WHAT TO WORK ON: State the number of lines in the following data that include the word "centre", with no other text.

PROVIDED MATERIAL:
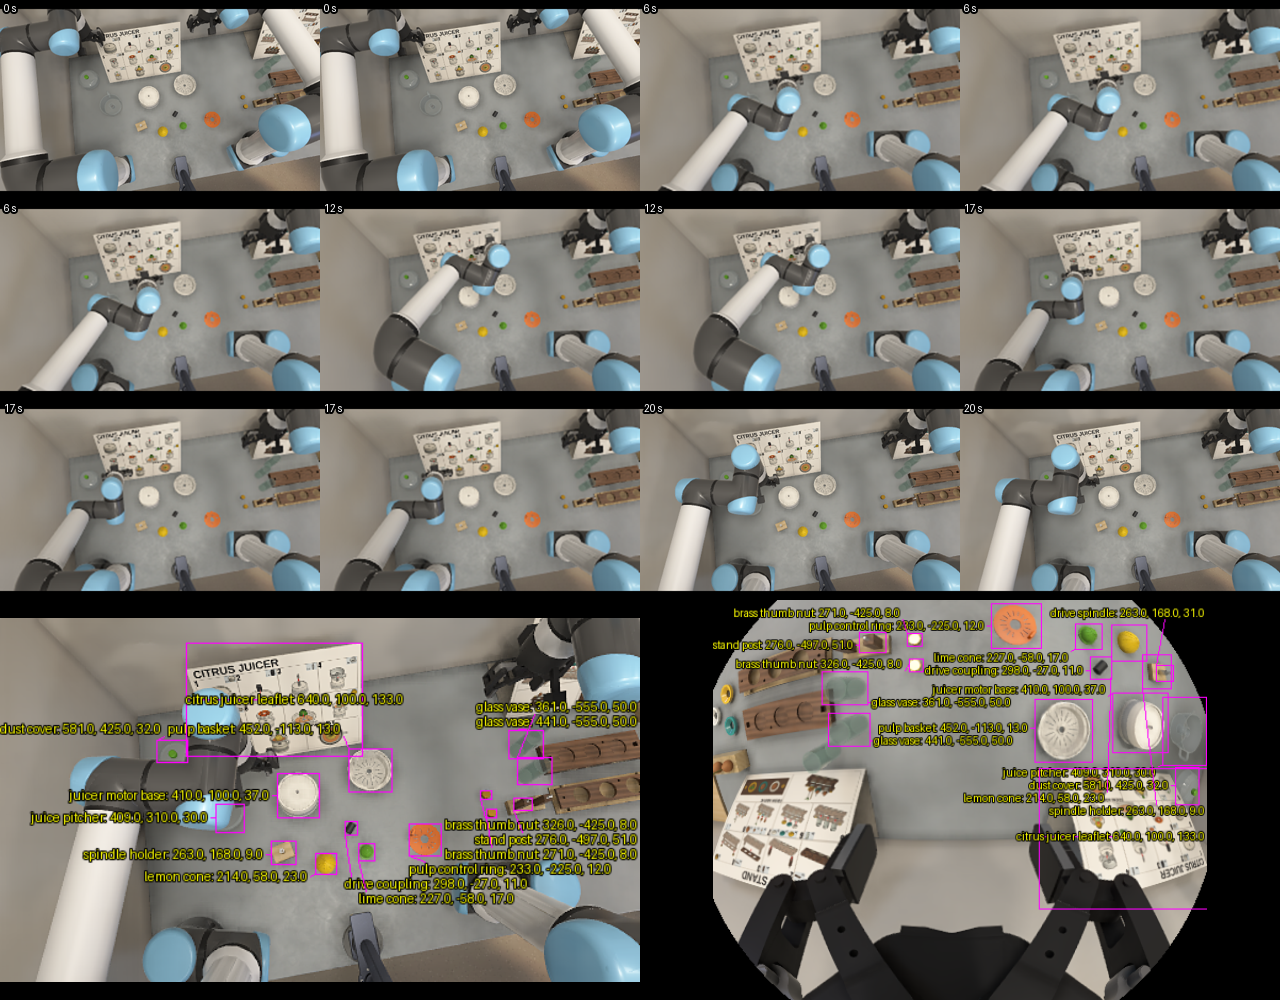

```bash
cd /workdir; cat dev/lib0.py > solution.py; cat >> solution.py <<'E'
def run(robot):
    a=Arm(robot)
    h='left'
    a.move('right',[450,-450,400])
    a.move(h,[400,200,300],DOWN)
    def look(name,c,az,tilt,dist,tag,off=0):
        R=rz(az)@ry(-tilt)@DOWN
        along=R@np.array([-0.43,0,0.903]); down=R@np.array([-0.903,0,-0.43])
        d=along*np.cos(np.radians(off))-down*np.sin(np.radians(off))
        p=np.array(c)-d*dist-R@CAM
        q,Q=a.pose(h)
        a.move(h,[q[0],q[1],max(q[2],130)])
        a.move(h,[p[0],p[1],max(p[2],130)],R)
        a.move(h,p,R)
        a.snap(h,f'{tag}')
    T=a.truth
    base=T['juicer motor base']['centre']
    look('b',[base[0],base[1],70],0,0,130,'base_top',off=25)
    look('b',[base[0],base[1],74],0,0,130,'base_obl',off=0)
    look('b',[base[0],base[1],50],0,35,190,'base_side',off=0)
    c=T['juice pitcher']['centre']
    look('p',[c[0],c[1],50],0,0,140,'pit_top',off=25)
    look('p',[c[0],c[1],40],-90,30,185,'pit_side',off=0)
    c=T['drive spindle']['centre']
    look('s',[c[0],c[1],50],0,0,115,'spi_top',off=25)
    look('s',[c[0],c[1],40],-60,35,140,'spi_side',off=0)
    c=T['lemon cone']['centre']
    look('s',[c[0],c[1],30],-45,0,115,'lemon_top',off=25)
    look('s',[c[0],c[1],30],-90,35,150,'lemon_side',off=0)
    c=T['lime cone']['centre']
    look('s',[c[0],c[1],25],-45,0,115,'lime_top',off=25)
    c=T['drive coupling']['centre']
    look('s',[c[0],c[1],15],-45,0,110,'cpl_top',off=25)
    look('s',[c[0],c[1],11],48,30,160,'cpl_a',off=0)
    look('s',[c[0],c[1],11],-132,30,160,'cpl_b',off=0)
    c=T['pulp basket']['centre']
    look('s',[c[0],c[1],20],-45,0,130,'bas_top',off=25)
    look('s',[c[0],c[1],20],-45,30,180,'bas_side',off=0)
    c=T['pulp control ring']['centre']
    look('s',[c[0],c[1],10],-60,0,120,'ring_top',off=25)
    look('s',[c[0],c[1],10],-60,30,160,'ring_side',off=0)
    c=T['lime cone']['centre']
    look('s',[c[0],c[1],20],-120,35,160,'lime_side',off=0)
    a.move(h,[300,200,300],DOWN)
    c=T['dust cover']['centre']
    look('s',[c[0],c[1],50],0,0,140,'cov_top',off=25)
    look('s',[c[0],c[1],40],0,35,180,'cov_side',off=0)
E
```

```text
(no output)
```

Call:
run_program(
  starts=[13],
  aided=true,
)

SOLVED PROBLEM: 10